Marco abrió los ojos atónito.
– ¿Me habéis escuchado, maestro? ¿No os preocupa que un inquisidor haya llegado a este convento y vaya preguntando por ahí por vuestra Santa Cena?
– No.
– ¿No? ¿Y ya está?
– ¿Y qué quieres que te diga? Tengo cosas más importantes de las que ocuparme. Como dejar terminada esta Cena y… su secreto. -Leonardo se mesó las barbas con un gesto divertido antes de proseguir-: ¿Sabes, Marco? Cuando por fin descubras el secreto que estoy pintando y seas capaz de leerlo por primera vez, ya no podrás dejar de verlo nunca. Y te preguntarás cómo has podido estar tan ciego. Ésos, y no otros, son los secretos mejor guardados. Los que están delante de nuestras narices y no somos capaces de ver.
– ¿Y cómo aprenderé a leer vuestra obra, maestro?
– Siguiendo el ejemplo de los grandes hombres de este tiempo. Como Toscanelli, el geógrafo, que ha terminado ya de diseñar su propio secreto ante los ojos de toda Florencia.
El discípulo nunca había oído hablar de ese viejo conocido de Leonardo. En Florencia lo llamaban el Físico, y aunque llevaba años ganándose la vida con sus mapas, antes había sido médico y lector apasionado de los escritos de Marco Polo.
– Pero tú no sabrás nada de eso. -Sacudió Leonardo la cabeza-. Para que no me acuses más de no enseñarte cómo leer un secreto, hoy te hablaré del que Toscanelli ha dejado en la catedral de Florencia.
– ¿De veras? -Marco aguzó el oído.
– Cuando regreses a esa ciudad, no dejes de ver la enorme cúpula que Filippo Brunelleschi construyó para el Duomo. Pasea tranquilo bajo ella y fíjate en el pequeño agujero practicado en uno de sus lados. En los días de san Juan Bautista y san Juan Evangelista, en junio y en diciembre, el sol del mediodía atraviesa ese orificio desde más de ochenta metros de altura e ilumina una línea de mármol que mi amigo Toscanelli dispuso cuidadosamente en el suelo.
– ¿Y para qué, maestro?
– ¿No lo entiendes? Es un calendario. Los solsticios allí marcados señalan el inicio del invierno y del verano. Fue Julio César el primero en darse cuenta y el primero en fijar la duración del año en trescientos sesenta y cinco días y un cuarto. Él inventó el año bisiesto. [7] Y todo gracias a la observación del avance del sol sobre una línea como aquélla. Toscanelli, pues, decidió dedicarle ese ingenio. ¿Sabes cómo?

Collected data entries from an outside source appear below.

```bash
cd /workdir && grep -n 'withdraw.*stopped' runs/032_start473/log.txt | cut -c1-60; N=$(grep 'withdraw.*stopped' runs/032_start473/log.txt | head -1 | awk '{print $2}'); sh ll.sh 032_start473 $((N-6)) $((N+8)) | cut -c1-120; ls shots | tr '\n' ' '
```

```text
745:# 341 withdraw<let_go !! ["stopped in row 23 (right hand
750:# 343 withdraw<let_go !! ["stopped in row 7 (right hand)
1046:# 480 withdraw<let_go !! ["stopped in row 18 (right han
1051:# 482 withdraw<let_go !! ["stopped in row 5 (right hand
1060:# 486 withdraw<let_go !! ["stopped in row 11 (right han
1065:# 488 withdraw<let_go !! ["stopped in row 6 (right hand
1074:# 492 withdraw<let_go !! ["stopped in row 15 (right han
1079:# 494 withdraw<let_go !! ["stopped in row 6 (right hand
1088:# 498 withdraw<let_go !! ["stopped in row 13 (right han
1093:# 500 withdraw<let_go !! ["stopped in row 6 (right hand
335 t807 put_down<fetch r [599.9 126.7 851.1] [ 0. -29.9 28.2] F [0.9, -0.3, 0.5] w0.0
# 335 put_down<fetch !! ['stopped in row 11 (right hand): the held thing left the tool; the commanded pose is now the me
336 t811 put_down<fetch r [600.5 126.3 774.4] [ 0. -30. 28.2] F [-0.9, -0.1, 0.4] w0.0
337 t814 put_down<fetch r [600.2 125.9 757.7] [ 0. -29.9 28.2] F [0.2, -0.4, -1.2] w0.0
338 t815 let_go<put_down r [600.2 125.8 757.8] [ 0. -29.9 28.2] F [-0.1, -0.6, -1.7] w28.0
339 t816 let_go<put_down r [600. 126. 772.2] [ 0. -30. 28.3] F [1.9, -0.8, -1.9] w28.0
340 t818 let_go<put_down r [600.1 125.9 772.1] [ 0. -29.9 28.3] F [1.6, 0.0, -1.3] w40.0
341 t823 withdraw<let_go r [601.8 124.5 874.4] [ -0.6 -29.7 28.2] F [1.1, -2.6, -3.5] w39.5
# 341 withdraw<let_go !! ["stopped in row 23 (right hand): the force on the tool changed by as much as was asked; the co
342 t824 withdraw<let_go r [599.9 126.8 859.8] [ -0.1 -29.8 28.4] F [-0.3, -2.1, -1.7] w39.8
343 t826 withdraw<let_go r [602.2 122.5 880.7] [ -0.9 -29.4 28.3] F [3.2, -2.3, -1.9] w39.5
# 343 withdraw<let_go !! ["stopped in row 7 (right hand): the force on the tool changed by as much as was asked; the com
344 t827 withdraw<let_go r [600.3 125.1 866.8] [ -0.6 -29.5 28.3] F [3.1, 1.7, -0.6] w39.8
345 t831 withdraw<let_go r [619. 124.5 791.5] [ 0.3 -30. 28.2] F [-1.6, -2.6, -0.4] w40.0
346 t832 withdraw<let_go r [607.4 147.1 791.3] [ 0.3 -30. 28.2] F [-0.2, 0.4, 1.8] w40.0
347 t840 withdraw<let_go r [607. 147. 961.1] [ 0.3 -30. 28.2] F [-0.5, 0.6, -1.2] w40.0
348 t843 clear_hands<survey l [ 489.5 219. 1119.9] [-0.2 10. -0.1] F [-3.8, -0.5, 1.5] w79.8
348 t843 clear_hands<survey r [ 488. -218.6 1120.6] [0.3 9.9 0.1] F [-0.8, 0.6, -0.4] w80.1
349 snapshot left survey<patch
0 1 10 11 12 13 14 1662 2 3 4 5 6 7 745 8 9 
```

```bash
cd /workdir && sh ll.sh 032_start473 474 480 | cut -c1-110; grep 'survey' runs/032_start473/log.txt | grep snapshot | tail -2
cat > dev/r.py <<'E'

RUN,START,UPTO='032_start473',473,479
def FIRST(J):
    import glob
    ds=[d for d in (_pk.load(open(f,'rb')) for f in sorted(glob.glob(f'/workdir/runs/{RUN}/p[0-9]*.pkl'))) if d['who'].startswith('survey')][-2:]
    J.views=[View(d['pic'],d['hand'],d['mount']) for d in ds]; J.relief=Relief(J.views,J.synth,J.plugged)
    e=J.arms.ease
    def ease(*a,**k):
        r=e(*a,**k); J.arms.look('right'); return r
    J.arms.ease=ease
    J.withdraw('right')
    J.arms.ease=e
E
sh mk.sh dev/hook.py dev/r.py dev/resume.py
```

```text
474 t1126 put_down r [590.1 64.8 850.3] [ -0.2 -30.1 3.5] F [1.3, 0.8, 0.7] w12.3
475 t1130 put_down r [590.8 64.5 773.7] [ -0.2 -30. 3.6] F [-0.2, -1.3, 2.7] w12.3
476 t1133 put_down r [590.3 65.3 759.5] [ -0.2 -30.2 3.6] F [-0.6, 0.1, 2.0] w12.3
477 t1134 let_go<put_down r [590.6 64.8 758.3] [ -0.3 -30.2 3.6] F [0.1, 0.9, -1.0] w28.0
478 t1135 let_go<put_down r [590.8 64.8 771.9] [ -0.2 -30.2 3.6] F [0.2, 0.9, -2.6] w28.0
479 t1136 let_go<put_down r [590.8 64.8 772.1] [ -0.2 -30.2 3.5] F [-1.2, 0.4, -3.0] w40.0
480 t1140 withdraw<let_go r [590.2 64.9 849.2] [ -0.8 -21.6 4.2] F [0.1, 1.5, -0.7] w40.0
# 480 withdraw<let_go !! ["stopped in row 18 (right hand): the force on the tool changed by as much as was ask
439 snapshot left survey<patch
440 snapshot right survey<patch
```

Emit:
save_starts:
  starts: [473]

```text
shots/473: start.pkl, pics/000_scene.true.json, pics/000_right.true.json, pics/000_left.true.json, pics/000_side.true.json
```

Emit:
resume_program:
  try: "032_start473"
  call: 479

Marco se encogió de hombros.
– Colocando al inicio de su meridiana de mármol, por este orden atípico, los signos de Capricornio, Escorpio y Aries.
– ¿Y qué tienen que ver los signos del zodiaco con el homenaje a César, maestro?
Leonardo sonrió.
– Precisamente ahí está el secreto. Si tomas las dos primeras letras del nombre de cada uno de esos signos, y respetas su orden, así: ca-es-ar, tendrás el apellido oculto que buscábamos.
– Ca-es-ar… ¡Claro como el agua! ¡Es perfecto!
– Lo es.
– ¿Y algo así es lo que esconde vuestro Cenacolo, maestro?
– Algo así. Pero dudo que ese inquisidor al que tanto temes llegue a descubrirlo nunca.
– Pero…
– Y, por cierto -le atajó-, el nudo es uno de los muchos símbolos que acompañan a María Magdalena. Un día de estos te lo explicaré.